Completely redesigned the Supporting Document application which is part of the upgrade of Landonline from 'legacy'.
#User experience #Figma #Wireframing #Prototyping #User Interview #User Research
Supporting Document is a web application used by LINZ internal staff to process and manage supporting documents in the approval of Title and Survey applications. As part of a major upgrade of Landonline from 'legacy' to new, Supporting Document app needs a complete redesign to fit the purpose of current user and business needs.
I was part of the Common Services team and responsible for the design of the app. I lead the UX work, working alongside business analysts, product owners and developers in my squad to produce all major deliverables.
During the research phase, a thorough analysis of the legacy system was done to understand the current state of the apps. And after interviews with stakeholders and internal users, we discovered that supporting document mangagement features were spreaded out in the legacy app. For example, a Survey Analyst has to go to Receive survey screen to update the details of the supporting document, and then jump to Authorise survey screen to update the status of the supporting document.

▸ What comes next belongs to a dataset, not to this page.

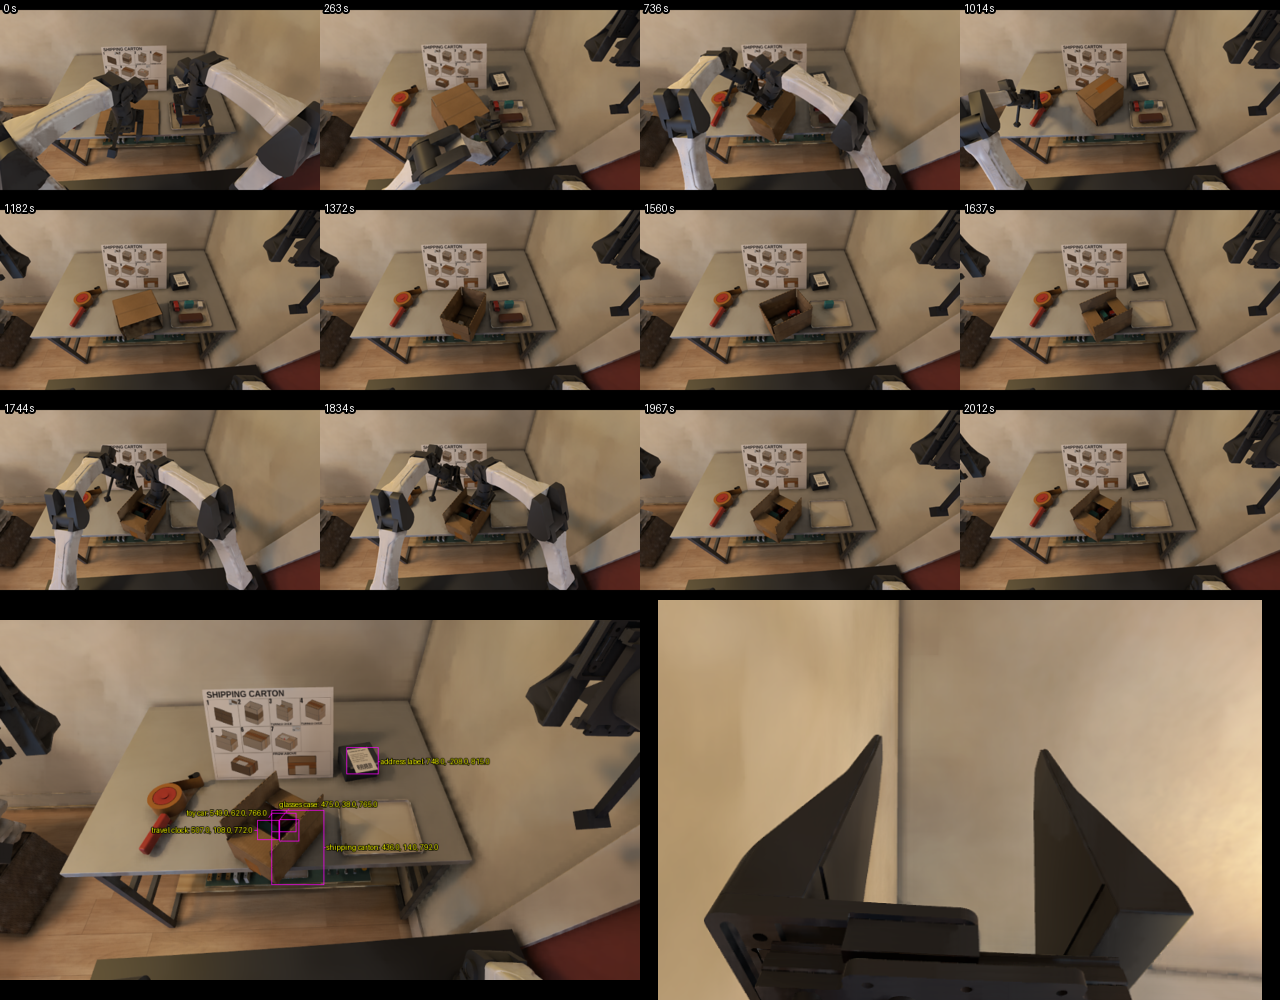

Features were broken down and regrouped together based on user role. For each user role, a single entry point is provided for all the tasks it needs to complete which greatly simplified the process. In order to unify experience for different user roles and save development effort, the design for Customer Support Officer were mostly reused for Survey Analyst and Title Analyst.
'Replace document' is a process of which a new version of the document is received to replace the old one. The old document has to be marked as superseded as a result and kept in the system as a legal requirement. Although this process is documented in the internal knowledge base, it is not enforced in the legacy system. A user had to manually mark the old document as superseded and then create a new document with the same properties of the old one. Such practice is inefficient and risks a document getting deleted from the system
I worked with internal users to analyst this process and created a new action called 'Replace document' to standardize this process. Upon clicking the 'Replace document' button, user can simply upload a new document and everything else is automated by the application.
One of the insights coming out of the user interviews is that users often want to open up multiple documents to view. I created two design options: card layout and table layout, and tested them on the users. The table layout was the prefered option because it has the potential to display more documents in a page. I also worked with developers to enable browsing files through the browser tabs so that users don't have to jump between browser and file viewer.
Another insight is that users need to update the status of multiple documents when the corresponding Survey or Title moves to a different stage. I utilised the existing components in the design system and created the multi-select flow so that users can efficiently update the status of multiple supporting documents.
After finishing the design of the Supporting Document app, I worked with my squad to get the app built and resolve any UI problems encountered at the development phase. We made a pilot release to the internal users covering all user roles and received very positive feedbacks. User praised the simplistic redesign and the boost of productivity. The addition of 'Replace document' was very well received by the regulation team. The development teams also appreciated that the majority of the UI can be reused for different user roles which significantly saved development time.